Salzburg: Sunday, October 16, 2005

You often wonder how it is that when you are traveling the only trains, planes or automobiles that are going to your destination either leave late at night or at some ungodly hour in the morning. We had a 5 am alarm set and managed to get out the door by 5:25. Not too bad. Even Brian was impressed. Hiking through the empty streets of Venice at 5 something in the morning was a little eerie. Because it was a Sunday there were no market shops opening up. All we had was fog and silence.

We hopped onto our water bus at 5:50 and got to the train station around 30 minutes later. By this time there were at least a few more people around. We had to get reservations for our train to Austria which cost a couple of Euro each but at least this meant no chance of musical chairs.

The train ride was uneventful and beautiful. Things started to get more and more mountainous as we moved into northern Italy. As pretty as the vineyards were, and the seascapes, I think we had all been missing our mountains from back home. While the Alps resembled the Rockies they were also very different. With the inclining pitch of the rooftops, we could also tell we were entering snow country.

We had to change trains onto the Austrian system in the small mountain town of Villach. We stepped off the train loaded with our packs and took in a breath of very cold, very dry air. We were home! Out came the fleece. As we wandered through the station for the 45 minute lay-over the kids commented on how clean and very organized everything was. They had no idea….

The train to Salzburg left on time; exactly on time. It was certainly one of the prettiest rides we have had yet. Blue sky, lots of green pastures and chalets, and the mountains all changing colours. We were thankful for the great weather.

Arriving in Salzburg (exactly on time) we quickly got our bearings and a map of the city.
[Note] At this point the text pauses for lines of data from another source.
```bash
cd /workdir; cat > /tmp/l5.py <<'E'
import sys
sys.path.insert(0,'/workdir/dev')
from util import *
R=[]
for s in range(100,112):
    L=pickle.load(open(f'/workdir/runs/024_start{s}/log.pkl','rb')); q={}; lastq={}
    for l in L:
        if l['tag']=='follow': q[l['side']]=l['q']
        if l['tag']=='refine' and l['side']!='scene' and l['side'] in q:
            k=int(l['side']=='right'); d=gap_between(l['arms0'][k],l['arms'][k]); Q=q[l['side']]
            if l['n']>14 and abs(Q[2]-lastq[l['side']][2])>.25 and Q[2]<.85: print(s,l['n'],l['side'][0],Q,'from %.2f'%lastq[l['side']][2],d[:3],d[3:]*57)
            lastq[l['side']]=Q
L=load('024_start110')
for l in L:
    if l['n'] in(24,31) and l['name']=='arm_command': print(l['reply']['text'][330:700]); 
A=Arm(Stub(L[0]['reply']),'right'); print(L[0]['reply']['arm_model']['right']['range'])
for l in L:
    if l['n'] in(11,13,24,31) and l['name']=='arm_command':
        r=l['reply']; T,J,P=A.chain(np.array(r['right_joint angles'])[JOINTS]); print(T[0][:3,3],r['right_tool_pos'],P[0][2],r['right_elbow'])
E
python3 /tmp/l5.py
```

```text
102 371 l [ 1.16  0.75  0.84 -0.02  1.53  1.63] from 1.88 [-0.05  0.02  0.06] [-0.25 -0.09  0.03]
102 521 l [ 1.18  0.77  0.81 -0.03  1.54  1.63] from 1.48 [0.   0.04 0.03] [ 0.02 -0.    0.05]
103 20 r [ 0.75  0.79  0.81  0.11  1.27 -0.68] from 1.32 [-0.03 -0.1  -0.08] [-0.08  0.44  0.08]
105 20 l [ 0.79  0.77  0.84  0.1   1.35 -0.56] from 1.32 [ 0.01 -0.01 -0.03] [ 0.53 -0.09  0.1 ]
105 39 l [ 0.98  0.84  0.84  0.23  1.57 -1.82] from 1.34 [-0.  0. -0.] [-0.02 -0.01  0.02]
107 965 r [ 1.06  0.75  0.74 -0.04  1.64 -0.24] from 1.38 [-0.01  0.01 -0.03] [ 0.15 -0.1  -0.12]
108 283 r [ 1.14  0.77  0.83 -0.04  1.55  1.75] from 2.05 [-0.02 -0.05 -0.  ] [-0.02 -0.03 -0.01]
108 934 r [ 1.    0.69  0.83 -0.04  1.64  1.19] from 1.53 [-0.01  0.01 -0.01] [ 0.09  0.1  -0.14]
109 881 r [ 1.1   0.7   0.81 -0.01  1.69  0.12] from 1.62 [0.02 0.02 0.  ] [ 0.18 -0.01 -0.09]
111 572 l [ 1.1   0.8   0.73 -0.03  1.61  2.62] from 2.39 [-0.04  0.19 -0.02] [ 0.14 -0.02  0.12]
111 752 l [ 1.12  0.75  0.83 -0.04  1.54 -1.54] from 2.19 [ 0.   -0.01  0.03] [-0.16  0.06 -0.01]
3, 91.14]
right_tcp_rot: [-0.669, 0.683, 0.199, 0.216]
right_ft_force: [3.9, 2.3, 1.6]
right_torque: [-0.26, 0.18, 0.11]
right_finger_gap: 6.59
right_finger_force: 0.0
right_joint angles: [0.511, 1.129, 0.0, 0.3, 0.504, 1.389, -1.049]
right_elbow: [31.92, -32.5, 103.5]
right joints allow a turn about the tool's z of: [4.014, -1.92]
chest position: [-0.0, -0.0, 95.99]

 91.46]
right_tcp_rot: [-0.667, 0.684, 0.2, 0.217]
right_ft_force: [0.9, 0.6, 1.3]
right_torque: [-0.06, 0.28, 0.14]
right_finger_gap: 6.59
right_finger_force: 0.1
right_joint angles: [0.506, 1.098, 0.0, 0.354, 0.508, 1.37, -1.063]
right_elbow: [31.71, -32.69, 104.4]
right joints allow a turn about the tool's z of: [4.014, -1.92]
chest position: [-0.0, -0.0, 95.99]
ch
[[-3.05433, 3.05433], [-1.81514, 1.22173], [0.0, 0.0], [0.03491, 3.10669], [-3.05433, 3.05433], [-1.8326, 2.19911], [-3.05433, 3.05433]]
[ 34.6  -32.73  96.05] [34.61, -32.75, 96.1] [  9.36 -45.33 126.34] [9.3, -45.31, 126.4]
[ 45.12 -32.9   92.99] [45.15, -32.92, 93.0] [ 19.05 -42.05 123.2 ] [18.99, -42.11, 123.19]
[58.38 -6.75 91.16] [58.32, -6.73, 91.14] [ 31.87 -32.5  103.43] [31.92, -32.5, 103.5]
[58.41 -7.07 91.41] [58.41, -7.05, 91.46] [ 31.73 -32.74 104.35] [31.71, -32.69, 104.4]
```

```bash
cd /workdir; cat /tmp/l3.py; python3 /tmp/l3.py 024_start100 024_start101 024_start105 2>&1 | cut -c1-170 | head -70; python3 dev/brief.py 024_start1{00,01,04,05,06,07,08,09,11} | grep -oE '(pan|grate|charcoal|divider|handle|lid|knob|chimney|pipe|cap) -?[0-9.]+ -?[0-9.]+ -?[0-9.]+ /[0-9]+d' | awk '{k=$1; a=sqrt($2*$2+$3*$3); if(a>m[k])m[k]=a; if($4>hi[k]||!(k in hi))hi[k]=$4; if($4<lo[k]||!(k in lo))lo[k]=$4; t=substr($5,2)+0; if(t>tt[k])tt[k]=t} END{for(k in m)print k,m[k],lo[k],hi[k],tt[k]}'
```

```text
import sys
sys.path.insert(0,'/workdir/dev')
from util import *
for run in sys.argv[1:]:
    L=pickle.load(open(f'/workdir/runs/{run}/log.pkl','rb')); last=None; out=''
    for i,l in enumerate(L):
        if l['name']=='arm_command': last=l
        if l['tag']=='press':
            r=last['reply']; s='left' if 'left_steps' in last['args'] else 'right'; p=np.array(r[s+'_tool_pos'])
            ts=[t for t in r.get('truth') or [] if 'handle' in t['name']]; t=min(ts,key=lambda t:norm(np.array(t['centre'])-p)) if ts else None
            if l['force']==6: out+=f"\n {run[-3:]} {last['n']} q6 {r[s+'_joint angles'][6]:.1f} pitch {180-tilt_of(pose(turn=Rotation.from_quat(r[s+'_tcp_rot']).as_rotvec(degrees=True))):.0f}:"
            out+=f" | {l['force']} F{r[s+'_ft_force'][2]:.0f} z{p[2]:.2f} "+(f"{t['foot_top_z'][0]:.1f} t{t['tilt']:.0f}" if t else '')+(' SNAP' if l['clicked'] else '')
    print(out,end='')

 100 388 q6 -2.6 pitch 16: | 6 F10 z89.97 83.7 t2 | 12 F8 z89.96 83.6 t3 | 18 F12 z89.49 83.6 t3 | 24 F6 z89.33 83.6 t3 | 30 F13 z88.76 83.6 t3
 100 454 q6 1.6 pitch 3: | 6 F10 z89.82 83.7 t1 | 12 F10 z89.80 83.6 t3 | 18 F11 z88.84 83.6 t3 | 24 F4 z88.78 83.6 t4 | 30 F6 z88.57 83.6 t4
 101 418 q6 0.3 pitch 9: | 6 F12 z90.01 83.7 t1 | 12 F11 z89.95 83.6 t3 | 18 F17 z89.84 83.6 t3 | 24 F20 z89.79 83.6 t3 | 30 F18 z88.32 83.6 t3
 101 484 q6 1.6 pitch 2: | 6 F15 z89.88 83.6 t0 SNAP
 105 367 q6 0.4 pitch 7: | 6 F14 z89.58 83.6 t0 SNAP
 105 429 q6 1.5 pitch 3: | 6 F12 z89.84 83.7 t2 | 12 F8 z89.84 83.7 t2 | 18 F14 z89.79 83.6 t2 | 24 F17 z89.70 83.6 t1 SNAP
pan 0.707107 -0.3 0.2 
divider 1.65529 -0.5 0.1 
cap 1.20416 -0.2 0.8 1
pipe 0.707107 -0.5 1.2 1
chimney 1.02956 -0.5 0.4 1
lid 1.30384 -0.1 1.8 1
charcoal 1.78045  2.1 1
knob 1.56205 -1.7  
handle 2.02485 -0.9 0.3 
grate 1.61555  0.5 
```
The apartment we had rented was only around 15 minutes walk away so we marched on. We came to the first stop light along with the other pedestrians. No traffic coming so the kids were ready to head off across the street. Hold on. “You’re not in Italy any more Dorothy”. There are rules in Austria, and people follow those rules. If the little man in the light standard is not green, you don’t walk. Brian was appreciating the order and smiling during the walk to the apartment.

The apartment we had booked for the next 3 days was acceptable. Not great, but very, very cheap (60 Euro / night in Salzburg). Full kitchen and it was clean enough. We had certainly stayed in worse places on this trip. A quick unpack and we were off to tour the city. Nothing formal but we wanted to get our bearings. Old Town (another UNESCO world heritage site) was around 30 minutes walk down the river. By this time it was 2:00 and the kids hadn’t had lunch yet. We tromped past the McDonalds and the Burger Kings and straight up to the first sausage stand we could find. It was great.

We managed to identify all the key places we wanted to visit and had a good wander around. Debbie found some amazing hand painted egg shells that she wanted for Easter and Christmas. A very animated discussion ensued about the intelligence of purchasing egg shells and attempting to ship them back to Calgary. After the Murano discussion things were pretty much stacked against Brian and logic was not going to prevail this time. Brian ended up waiting outside in a huff looking longingly at very large steins of beer in the local shops. 45 minutes later out came the family, with no eggs in hand. Turns out it was going to cost more to ship the eggs than to buy them. Even Debbie had trouble justifying that one.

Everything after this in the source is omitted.